En tus recuerdos no hay Pizarros ni Taulichuscos, no hay tapadas ni pregoneros. Hay paseos por la Costa Verde en las tardes domingueras. Hay algodón dulce en el parque de las Leyendas o en la feria del Hogar. Hay viajes colgados del estribo en la 2 y en la 37; pero, también, hay apagones y bombazos. Velas que se encienden. Lamparines de luces sombrías.

Noticias de muertes en un país que se desangra. Aparecen pintas y banderas, terrucos y militares en el campus de San Marcos. Clases, marchas, explosiones. Rastrillajes. Las primeras crónicas. El amor y sus decepciones en placitas cómplices. El descubrir de las noches insomnes con sus bares y huariques. Los boleros cantineros, el bullicio embriagado, el aserrín en el piso. Brindis y resacas. 

Y la ciudad crece, se expande, recibe en sus cerros y arenales –con indiferencia, a regañadientes- a los miles de desplazados por el conflicto. Lima cambia, se transforma, se vuelve una metrópoli que se moviliza en combi y en mototaxi, baila cumbia y huayno. Ya no es de los Reyes. Es de millones de peruanos sin coronas, de migrantes, de emprendedores y achorados, de ambulantes y apuntadores.

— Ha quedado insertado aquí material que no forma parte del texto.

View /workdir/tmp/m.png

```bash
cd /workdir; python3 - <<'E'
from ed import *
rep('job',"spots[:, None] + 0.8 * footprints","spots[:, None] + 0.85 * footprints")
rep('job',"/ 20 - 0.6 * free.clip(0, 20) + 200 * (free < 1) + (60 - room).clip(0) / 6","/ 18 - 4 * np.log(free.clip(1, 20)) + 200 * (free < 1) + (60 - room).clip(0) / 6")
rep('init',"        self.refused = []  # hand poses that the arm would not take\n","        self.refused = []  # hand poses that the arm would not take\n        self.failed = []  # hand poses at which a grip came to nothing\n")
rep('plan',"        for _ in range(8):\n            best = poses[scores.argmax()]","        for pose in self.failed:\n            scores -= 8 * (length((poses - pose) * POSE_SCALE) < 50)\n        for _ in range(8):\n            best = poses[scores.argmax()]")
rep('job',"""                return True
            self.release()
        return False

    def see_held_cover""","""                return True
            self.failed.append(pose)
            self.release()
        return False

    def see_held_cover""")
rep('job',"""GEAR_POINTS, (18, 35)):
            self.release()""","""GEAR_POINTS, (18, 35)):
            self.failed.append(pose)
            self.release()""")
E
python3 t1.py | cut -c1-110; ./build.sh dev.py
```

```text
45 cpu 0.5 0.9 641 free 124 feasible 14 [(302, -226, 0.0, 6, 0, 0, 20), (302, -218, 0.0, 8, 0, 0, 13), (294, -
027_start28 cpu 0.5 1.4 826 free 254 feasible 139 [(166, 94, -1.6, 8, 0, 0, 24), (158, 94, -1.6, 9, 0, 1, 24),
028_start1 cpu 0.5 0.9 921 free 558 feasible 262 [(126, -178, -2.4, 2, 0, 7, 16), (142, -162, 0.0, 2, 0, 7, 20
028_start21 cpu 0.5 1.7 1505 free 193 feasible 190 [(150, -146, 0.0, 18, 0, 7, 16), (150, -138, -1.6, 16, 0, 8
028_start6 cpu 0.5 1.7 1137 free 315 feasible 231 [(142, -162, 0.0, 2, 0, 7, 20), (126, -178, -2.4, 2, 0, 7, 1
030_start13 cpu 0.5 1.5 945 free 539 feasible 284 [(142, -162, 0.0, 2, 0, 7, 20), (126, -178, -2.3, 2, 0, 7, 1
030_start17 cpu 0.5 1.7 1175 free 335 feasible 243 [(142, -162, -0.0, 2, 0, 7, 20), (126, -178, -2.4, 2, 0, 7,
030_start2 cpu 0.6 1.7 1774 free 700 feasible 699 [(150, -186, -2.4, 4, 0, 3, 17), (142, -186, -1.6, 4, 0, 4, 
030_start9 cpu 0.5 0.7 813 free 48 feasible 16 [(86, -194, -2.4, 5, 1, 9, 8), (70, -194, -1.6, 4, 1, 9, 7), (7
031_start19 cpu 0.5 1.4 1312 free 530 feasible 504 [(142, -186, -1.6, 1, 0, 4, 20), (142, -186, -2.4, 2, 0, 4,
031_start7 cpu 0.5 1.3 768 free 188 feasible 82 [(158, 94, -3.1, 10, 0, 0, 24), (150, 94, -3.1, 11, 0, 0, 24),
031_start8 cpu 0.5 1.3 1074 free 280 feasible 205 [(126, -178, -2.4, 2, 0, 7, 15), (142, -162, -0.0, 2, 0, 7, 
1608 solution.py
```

Esa urbe de contrastes es la que celebra su aniversario y a la que tenías que regalarle mil palabras, pero no sabías cómo. Por eso te recomendé que te quedaras en lo histórico y en lo turístico. Es lo más fácil, te dije. Es lo que todos hacen, trate de convencerte. Y lo estaba logrando hasta que afloraron tus sentimientos y el corazón se impuso al raciocinio, entonces, los latidos se convirtieron en palabras y recuerdos.

Y es que tú, que eres un tonto y un huachafo, prefieres complicarte involucrando tus sentires por esa urbe de las que tantas veces escapas, harto de sus problemas y dramas, renegando por sus carencias y desigualdades pero sabiendo que siempre volverás, porque más allá de tus furias y enconos, es el lugar donde naciste, el lugar donde probablemente mueras.